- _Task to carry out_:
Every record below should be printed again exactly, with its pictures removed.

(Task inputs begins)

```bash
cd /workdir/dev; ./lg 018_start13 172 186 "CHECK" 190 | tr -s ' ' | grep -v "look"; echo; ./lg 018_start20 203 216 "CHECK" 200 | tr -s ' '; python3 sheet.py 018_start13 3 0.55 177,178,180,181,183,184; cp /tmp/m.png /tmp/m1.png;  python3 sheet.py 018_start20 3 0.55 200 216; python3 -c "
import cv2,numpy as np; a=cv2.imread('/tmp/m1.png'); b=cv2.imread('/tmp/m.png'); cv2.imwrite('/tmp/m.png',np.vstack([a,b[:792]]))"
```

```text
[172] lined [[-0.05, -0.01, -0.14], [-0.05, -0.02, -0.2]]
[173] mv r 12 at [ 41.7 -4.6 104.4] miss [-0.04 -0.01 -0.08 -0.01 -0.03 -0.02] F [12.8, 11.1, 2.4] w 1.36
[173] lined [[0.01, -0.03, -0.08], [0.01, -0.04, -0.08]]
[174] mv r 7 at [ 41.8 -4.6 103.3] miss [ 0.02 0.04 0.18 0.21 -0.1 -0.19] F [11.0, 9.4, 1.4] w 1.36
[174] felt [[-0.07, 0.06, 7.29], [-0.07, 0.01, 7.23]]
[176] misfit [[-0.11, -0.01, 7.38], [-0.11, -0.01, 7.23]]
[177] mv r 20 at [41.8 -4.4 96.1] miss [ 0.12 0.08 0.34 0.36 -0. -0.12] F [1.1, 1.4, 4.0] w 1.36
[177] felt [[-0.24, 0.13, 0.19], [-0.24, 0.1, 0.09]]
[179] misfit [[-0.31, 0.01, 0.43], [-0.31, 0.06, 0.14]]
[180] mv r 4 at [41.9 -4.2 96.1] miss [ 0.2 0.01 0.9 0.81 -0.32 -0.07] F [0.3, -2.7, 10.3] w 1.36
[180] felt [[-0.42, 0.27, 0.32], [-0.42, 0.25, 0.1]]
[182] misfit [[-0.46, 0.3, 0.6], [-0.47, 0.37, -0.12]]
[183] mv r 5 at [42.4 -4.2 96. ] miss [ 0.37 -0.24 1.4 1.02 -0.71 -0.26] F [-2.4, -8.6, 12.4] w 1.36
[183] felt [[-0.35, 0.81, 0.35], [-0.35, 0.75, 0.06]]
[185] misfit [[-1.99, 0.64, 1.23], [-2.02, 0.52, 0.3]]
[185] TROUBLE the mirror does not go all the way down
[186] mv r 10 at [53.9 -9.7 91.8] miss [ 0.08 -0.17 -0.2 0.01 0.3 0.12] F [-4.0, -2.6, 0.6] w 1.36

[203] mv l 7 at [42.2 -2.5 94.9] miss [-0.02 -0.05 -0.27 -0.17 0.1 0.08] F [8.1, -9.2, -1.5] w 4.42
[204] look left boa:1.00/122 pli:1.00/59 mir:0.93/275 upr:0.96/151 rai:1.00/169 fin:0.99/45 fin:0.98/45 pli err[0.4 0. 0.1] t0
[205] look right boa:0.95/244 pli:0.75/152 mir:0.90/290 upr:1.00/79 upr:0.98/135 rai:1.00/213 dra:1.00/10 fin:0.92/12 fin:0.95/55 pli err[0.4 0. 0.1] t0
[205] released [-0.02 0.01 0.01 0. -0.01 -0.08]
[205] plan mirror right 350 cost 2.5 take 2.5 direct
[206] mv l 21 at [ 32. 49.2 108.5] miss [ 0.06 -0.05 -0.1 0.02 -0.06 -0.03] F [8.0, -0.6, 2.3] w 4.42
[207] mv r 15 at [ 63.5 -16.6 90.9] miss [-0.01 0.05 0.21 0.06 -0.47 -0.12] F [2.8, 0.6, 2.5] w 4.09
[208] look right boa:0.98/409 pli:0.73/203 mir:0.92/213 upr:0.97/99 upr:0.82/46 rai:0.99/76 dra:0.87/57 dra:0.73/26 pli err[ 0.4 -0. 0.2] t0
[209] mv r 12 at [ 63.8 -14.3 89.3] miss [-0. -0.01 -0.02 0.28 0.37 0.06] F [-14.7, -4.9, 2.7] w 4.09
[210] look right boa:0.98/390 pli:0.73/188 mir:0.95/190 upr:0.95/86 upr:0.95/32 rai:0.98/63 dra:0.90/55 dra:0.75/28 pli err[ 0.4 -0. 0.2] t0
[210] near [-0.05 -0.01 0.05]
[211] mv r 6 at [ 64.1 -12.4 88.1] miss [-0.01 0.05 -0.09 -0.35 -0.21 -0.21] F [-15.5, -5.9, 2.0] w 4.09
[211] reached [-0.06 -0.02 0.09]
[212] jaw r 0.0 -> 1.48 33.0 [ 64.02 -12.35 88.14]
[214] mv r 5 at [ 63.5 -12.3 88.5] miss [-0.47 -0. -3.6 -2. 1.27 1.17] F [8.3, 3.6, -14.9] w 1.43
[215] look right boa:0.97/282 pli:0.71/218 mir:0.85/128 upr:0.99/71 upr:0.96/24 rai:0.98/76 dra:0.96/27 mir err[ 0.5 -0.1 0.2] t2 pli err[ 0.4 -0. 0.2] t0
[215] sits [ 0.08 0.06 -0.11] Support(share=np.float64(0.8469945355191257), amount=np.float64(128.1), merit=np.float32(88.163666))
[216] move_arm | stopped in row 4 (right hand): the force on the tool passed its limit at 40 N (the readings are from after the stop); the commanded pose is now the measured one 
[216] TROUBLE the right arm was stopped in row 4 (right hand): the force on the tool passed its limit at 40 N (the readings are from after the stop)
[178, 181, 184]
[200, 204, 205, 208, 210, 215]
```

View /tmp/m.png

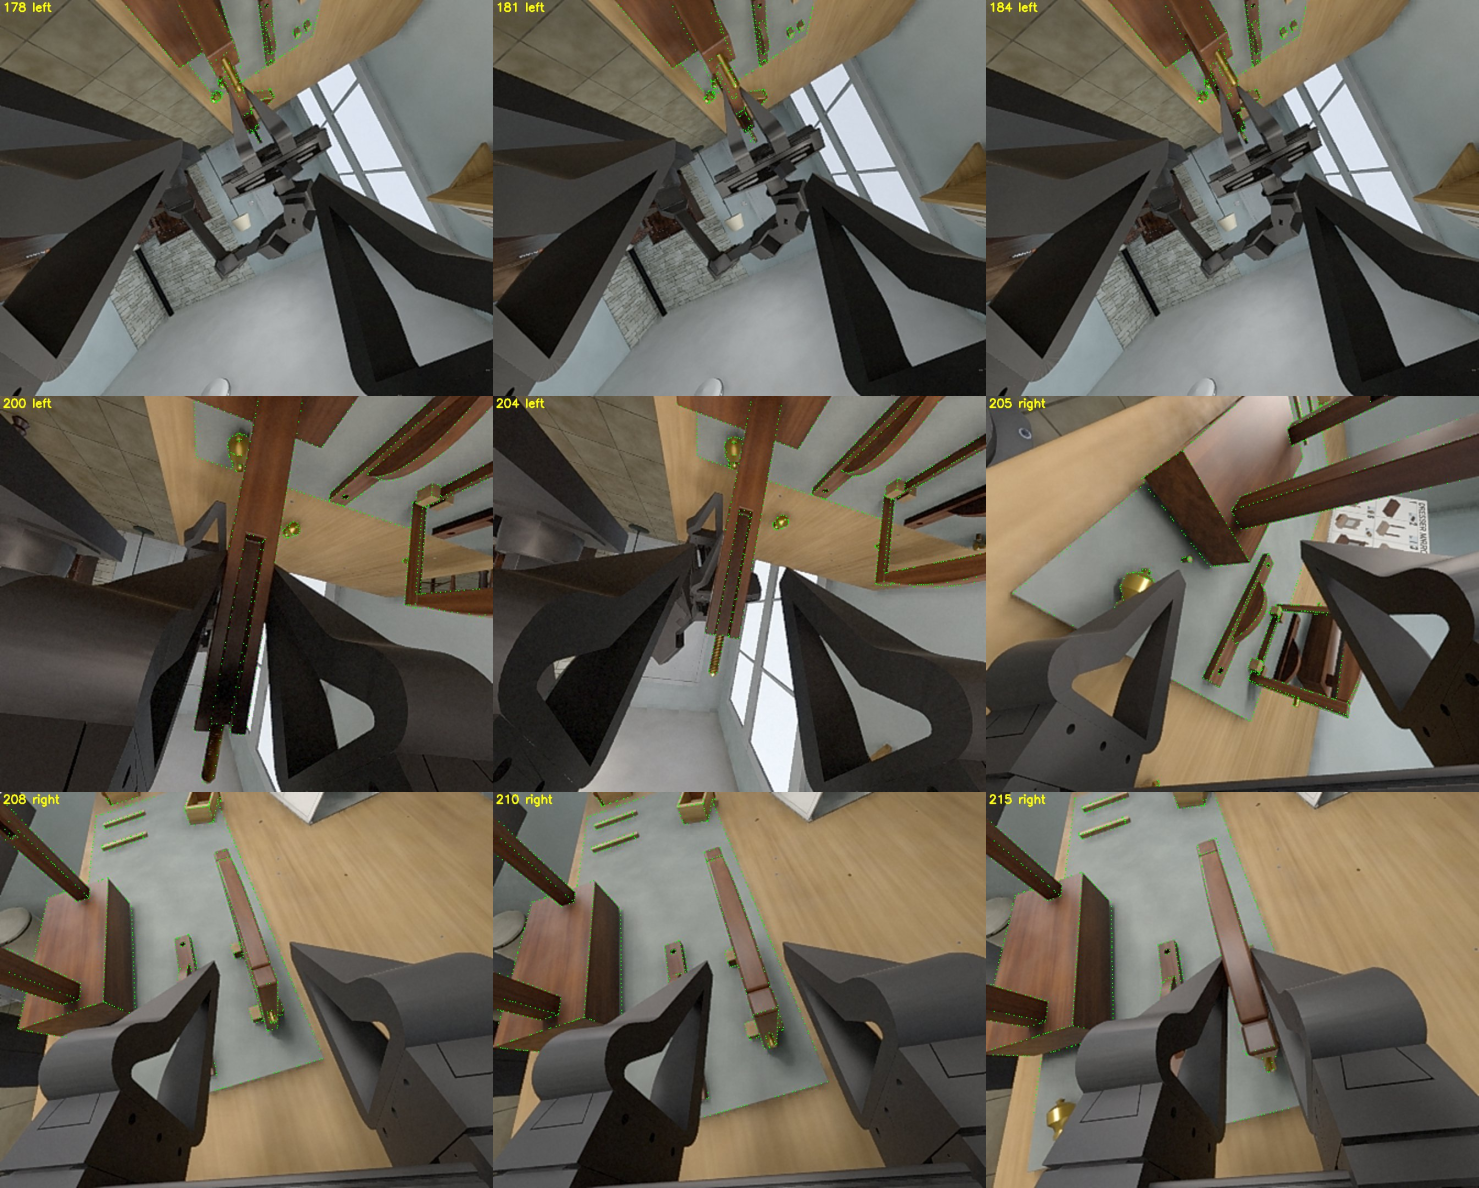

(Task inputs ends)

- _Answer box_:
```bash
cd /workdir/dev; ./lg 018_start13 172 186 "CHECK" 190 | tr -s ' ' | grep -v "look"; echo; ./lg 018_start20 203 216 "CHECK" 200 | tr -s ' '; python3 sheet.py 018_start13 3 0.55 177,178,180,181,183,184; cp /tmp/m.png /tmp/m1.png;  python3 sheet.py 018_start20 3 0.55 200 216; python3 -c "
import cv2,numpy as np; a=cv2.imread('/tmp/m1.png'); b=cv2.imread('/tmp/m.png'); cv2.imwrite('/tmp/m.png',np.vstack([a,b[:792]]))"
```

```text
[172] lined [[-0.05, -0.01, -0.14], [-0.05, -0.02, -0.2]]
[173] mv r 12 at [ 41.7 -4.6 104.4] miss [-0.04 -0.01 -0.08 -0.01 -0.03 -0.02] F [12.8, 11.1, 2.4] w 1.36
[173] lined [[0.01, -0.03, -0.08], [0.01, -0.04, -0.08]]
[174] mv r 7 at [ 41.8 -4.6 103.3] miss [ 0.02 0.04 0.18 0.21 -0.1 -0.19] F [11.0, 9.4, 1.4] w 1.36
[174] felt [[-0.07, 0.06, 7.29], [-0.07, 0.01, 7.23]]
[176] misfit [[-0.11, -0.01, 7.38], [-0.11, -0.01, 7.23]]
[177] mv r 20 at [41.8 -4.4 96.1] miss [ 0.12 0.08 0.34 0.36 -0. -0.12] F [1.1, 1.4, 4.0] w 1.36
[177] felt [[-0.24, 0.13, 0.19], [-0.24, 0.1, 0.09]]
[179] misfit [[-0.31, 0.01, 0.43], [-0.31, 0.06, 0.14]]
[180] mv r 4 at [41.9 -4.2 96.1] miss [ 0.2 0.01 0.9 0.81 -0.32 -0.07] F [0.3, -2.7, 10.3] w 1.36
[180] felt [[-0.42, 0.27, 0.32], [-0.42, 0.25, 0.1]]
[182] misfit [[-0.46, 0.3, 0.6], [-0.47, 0.37, -0.12]]
[183] mv r 5 at [42.4 -4.2 96. ] miss [ 0.37 -0.24 1.4 1.02 -0.71 -0.26] F [-2.4, -8.6, 12.4] w 1.36
[183] felt [[-0.35, 0.81, 0.35], [-0.35, 0.75, 0.06]]
[185] misfit [[-1.99, 0.64, 1.23], [-2.02, 0.52, 0.3]]
[185] TROUBLE the mirror does not go all the way down
[186] mv r 10 at [53.9 -9.7 91.8] miss [ 0.08 -0.17 -0.2 0.01 0.3 0.12] F [-4.0, -2.6, 0.6] w 1.36

[203] mv l 7 at [42.2 -2.5 94.9] miss [-0.02 -0.05 -0.27 -0.17 0.1 0.08] F [8.1, -9.2, -1.5] w 4.42
[204] look left boa:1.00/122 pli:1.00/59 mir:0.93/275 upr:0.96/151 rai:1.00/169 fin:0.99/45 fin:0.98/45 pli err[0.4 0. 0.1] t0
[205] look right boa:0.95/244 pli:0.75/152 mir:0.90/290 upr:1.00/79 upr:0.98/135 rai:1.00/213 dra:1.00/10 fin:0.92/12 fin:0.95/55 pli err[0.4 0. 0.1] t0
[205] released [-0.02 0.01 0.01 0. -0.01 -0.08]
[205] plan mirror right 350 cost 2.5 take 2.5 direct
[206] mv l 21 at [ 32. 49.2 108.5] miss [ 0.06 -0.05 -0.1 0.02 -0.06 -0.03] F [8.0, -0.6, 2.3] w 4.42
[207] mv r 15 at [ 63.5 -16.6 90.9] miss [-0.01 0.05 0.21 0.06 -0.47 -0.12] F [2.8, 0.6, 2.5] w 4.09
[208] look right boa:0.98/409 pli:0.73/203 mir:0.92/213 upr:0.97/99 upr:0.82/46 rai:0.99/76 dra:0.87/57 dra:0.73/26 pli err[ 0.4 -0. 0.2] t0
[209] mv r 12 at [ 63.8 -14.3 89.3] miss [-0. -0.01 -0.02 0.28 0.37 0.06] F [-14.7, -4.9, 2.7] w 4.09
[210] look right boa:0.98/390 pli:0.73/188 mir:0.95/190 upr:0.95/86 upr:0.95/32 rai:0.98/63 dra:0.90/55 dra:0.75/28 pli err[ 0.4 -0. 0.2] t0
[210] near [-0.05 -0.01 0.05]
[211] mv r 6 at [ 64.1 -12.4 88.1] miss [-0.01 0.05 -0.09 -0.35 -0.21 -0.21] F [-15.5, -5.9, 2.0] w 4.09
[211] reached [-0.06 -0.02 0.09]
[212] jaw r 0.0 -> 1.48 33.0 [ 64.02 -12.35 88.14]
[214] mv r 5 at [ 63.5 -12.3 88.5] miss [-0.47 -0. -3.6 -2. 1.27 1.17] F [8.3, 3.6, -14.9] w 1.43
[215] look right boa:0.97/282 pli:0.71/218 mir:0.85/128 upr:0.99/71 upr:0.96/24 rai:0.98/76 dra:0.96/27 mir err[ 0.5 -0.1 0.2] t2 pli err[ 0.4 -0. 0.2] t0
[215] sits [ 0.08 0.06 -0.11] Support(share=np.float64(0.8469945355191257), amount=np.float64(128.1), merit=np.float32(88.163666))
[216] move_arm | stopped in row 4 (right hand): the force on the tool passed its limit at 40 N (the readings are from after the stop); the commanded pose is now the measured one 
[216] TROUBLE the right arm was stopped in row 4 (right hand): the force on the tool passed its limit at 40 N (the readings are from after the stop)
[178, 181, 184]
[200, 204, 205, 208, 210, 215]
```

View /tmp/m.png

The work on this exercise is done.